A week ago -- was it only a week ago? -- I went out with Suzie for a couple of hours. There was an art event in town, where studios and commercial art venues throw their doors open after work, serve wine and snacks, and encourage people to stop in and look. Maybe it encourages people to buy, but it also makes us aware just how much art there is locally. This event comes around periodically, and I try to walk through whenever I can.
A week and a half before, Suzie had texted me out of the blue. The last time I had heard from her had been a month before (when I had texted her); the last time before that was another month (back in April) when she had texted me. Pretty much she has dropped off the edge of my horizon. But here she was texting me and saying “We should hang some time.”
For a moment I wondered whether I should even bother answering. But I want to put myself in a space where I welcome new friendships, so I figured yeah, I’d better. Otherwise the Universe is going to think I don’t mean it when I say I want more friends.
On the other hand, I’ve learned not to give Suzie too many options … in fact, not to take the lead in planning anything at all. She stops answering. It’s as if too much information overwhelms her. So I asked when she’s free. And slowly, over the next week, we settled on meeting after my work for this art event.
It wasn’t a great example of hanging out together. I drove by where she was supposed to be, but couldn’t park for the traffic; she, on the other hand, wasn’t out by the corner but sitting in a Starbucks – very visibly in the picture window – intently involved with her phone and not looking for my car. She spent a lot of time complaining about her job; and while admittedly it doesn’t sound like a lot of fun, it fills Saturdays and Sundays only and it gives her free housing and food in exchange. Somebody else might use this as an opportunity to get a second job Monday through Friday which would be pure profit (or pure savings); Suzie uses it as a chance to swim, join an acting group, take drawing classes, and complain about how she is misused. And she talked about her plans to get out of her current living and working situation: since she doesn’t want to move back in with her ex-boyfriend, she’s going to take out loans in order to pay for a new apartment while she starts yet another pre-professional program in school (at least her third, by my count). When we’d exhausted the art studios within walking distance. I said I couldn’t think of anything else to do so I drove her home. Under other circumstances I might have suggested going out to eat, but I didn’t really feel like buying the two of us another $50 meal (like the last time we went out together). She suggested the movies, but I managed not to be interested in any of the movies that were showing just then so I deposited her at her residence with a perfuctory hug and a vague statement about next time.
Why am I telling this story? Partly because – like Mount Everest – it’s there. This is something that happened to me recently, and to some limited extent I use this blog as a diary these days. But also partly I think there is something here to understand. I don’t mean trying to understand whether Suzie is impractical, self-centered, and short-sighted: I assume that the plan to take out loans to pay her rent settles that point conclusively. (I believe, in fact, that we are talking about educational loans – the kind that can’t be discharged even in bankruptcy. At any rate, I asked how she planned to repay these loans and she answered vaguely that she’d heard they could be forgiven if you joined the Peace Corps. In other words, she has no such plans.)
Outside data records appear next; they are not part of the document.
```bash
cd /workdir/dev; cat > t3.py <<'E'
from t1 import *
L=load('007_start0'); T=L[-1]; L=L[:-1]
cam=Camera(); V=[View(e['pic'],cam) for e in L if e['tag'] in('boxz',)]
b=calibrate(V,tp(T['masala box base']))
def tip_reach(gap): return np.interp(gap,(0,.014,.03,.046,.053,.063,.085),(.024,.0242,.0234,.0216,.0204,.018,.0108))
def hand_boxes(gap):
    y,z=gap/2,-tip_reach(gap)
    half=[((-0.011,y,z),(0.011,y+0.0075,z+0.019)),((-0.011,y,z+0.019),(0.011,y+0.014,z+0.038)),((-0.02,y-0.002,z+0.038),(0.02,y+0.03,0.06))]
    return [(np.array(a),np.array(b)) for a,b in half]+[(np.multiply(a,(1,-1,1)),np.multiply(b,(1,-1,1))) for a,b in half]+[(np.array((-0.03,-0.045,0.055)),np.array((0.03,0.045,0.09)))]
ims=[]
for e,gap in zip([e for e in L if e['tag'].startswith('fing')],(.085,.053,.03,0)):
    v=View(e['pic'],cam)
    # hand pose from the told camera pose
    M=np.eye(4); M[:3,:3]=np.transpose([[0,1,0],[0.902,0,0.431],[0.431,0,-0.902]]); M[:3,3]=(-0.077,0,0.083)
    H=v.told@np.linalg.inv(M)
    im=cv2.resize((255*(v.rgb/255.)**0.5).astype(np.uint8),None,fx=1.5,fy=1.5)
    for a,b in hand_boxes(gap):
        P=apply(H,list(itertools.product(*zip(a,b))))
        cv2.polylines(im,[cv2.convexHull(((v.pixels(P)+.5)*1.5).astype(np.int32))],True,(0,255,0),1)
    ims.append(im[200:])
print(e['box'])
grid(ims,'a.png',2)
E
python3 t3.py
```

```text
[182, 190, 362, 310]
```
No, the thing I want to understand is: how could I ever have been interested in her friendship in the first place? I can think of a couple of factors that might have been relevant.
- She’s a girl. Ever since … oh, about my sophomore year in college, I have found it easier to make friends with girls than boys (women than men). Also, I’m not romantically involved with anybody right now, so there was a certain undercurrent of sexual fantasy at work. Not a lot, I think – Suzie’s not very pretty, and at a rational level I don’t really want anybody right now. But my chromosomal patterning may not have gotten that message, and Suzie has the right chromosomes.
- She’s pagan. This had a huge drawing power: it was the first thing about her that interested me. At a verbal level, I don’t suppose that I “believe” neopagan doctrines any more than I “believe” any other kind; but I remember finding some of the rituals very moving. Also it is kind of fun running across another member of the (extended) pagan community, in sort of a masonic way ….
- I enjoyed trying to sympathize with all the dysfunctional things going on in her emotional life, and trying to sound wise when I gave her advice or conjured up similar stories of my own.
- More generally, I enjoyed showing off: that I can cook; that I can drive; that I can afford to pay $50 for dinner and not worry about it; that I know how to give a back rub. I have so many skills or attributes now that I never had at her age, and I enjoy showing off that I acquired them. This desire to show off even fed the fantasies: back when I was her age, I had no idea how to make love well.
Maybe there’s more, but I think those are the big reasons. And I hope it will help to put them down in words like this – to understand that these things are triggers for me, but that they do not guarantee that the person out there who activates these triggers is also someone I can respect … nor even someone who can command my bare interest for more than a few hours in total.
Even wanting more friends, I want more than Suzie.